Below, you’ll find some suggestions for how to support the strike and learn more about the political economy of prisons, convict labor, and the history of organizing behind bars. Let’s get cracking.

How To Get Involved

On August 26-28th, a Midwest activist convergence in Columbus, Ohio, Bend the Bars, will provide a space to plan for the strike and strategize about how to build beyond September 9. The convergence will end in a demonstration in downtown Columbus.

Many prisoner solidarity groups are holding regular letter writing nights leading up to 9th, which help spread the word to prisoners about the strike and are crucial in building and maintaining ties between those on the inside and those on the outside.

On September 9, noise demonstrations outside prisons and jails across the country will show solidarity for people on strike, build relationships among activists, and pressure prisons and policy makers into making concessions. As Ray says: “This is where the issues are. This is where the people are incarcerated. And so this is where we want the activism. This is where we want the energy and the people.” Plus, there are few things more moving than witnessing prisoners shout and bang on windows; it’s a sharp reminder of all the vibrant life that remains encaged and the power of forging connections that were never supposed to exist.

Here is just a sampling of specific upcoming events and solidary actions; many more are listed on itsgoingdown.org:

New York:


Oakland:

  • September 9th: BBQ to make banners, discuss strike, and watch a film about the Attica uprising.

  • September 10th: Rally and march on corporations profiting from prison labor and in solidarity with prison strike.


Los Angeles:


If you can’t make it to an event, consider publicly supporting the strike on social media, encouraging your organizations to support the strike, and donating to key groups like the Free Alabama Movement, the Incarcerated Workers Organizing Committee, or Fight2Live (F2L) “an emerging support network for queer and trans people of color who are currently incarcerated or have pending legal charges in New York.”

Additional Reading

Let The Crops Rot in the Fields, by the Free Alabama Movement.

Foundational text of the September 9, 2016 strike.

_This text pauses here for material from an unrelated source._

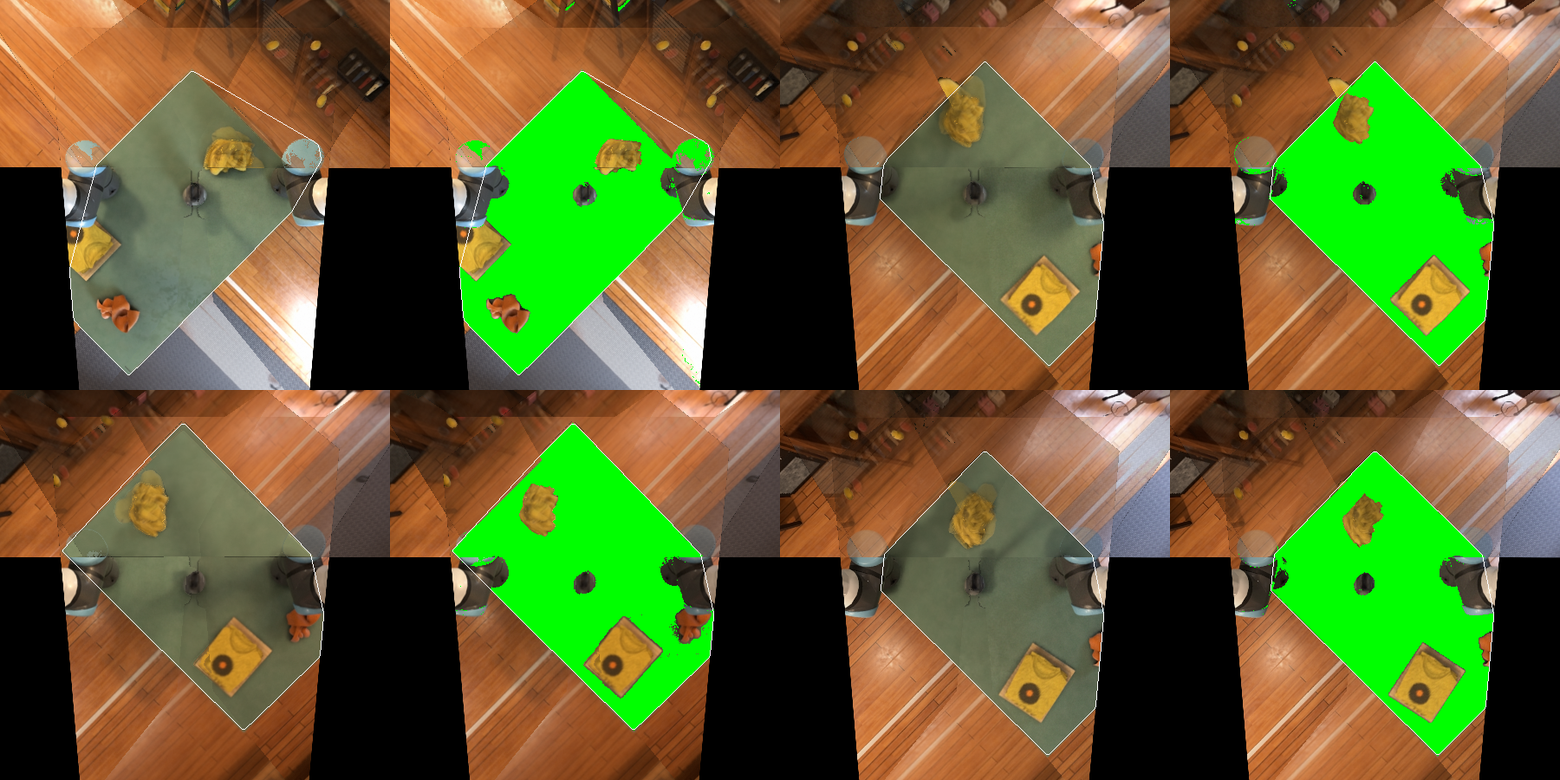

“My Four Months as a Private Prison Guard” by Shane Bauer.

Bauer went undercover in Winnfield, Louisiana, providing incredibly brave insight into the other world of workers who help keep prisons running—prison guards.  


Golden Gulag: Prisons, Surplus, Crisis, and Opposition in Globalizing California, by Ruth Wilson Gilmore.

A new classic in theorizing prisons from a Marxist perspective, showing how prisons aren’t merely an outcome of racism, but help reproduce it as part of a political economic project.


Resistance Behind Bars: The Struggles of Incarcerated Women, by Victoria Law.

Law documents the robust and often forgotten history of organized resistance and daily struggles of people in women’s prisons.


Dixie Be Damned: 300 Year of Insurrection in the American South, by Neil Shirley and Saralee Stafford.

This lively history of rebellions includes tales of Maroon communities, resistance against convict leasing, and the 1975 revolt at North Carolina Correctional Center for Women.


Blood in the Water: The Attica Prison Uprising of 1971 and Its Legacy, Heather Ann Thompson.

Just released, Thompson’s deft history has already received widespread attention from mainstream media for naming previously anonymous state troopers and prison guards responsible for killing inmates in this infamous standoff.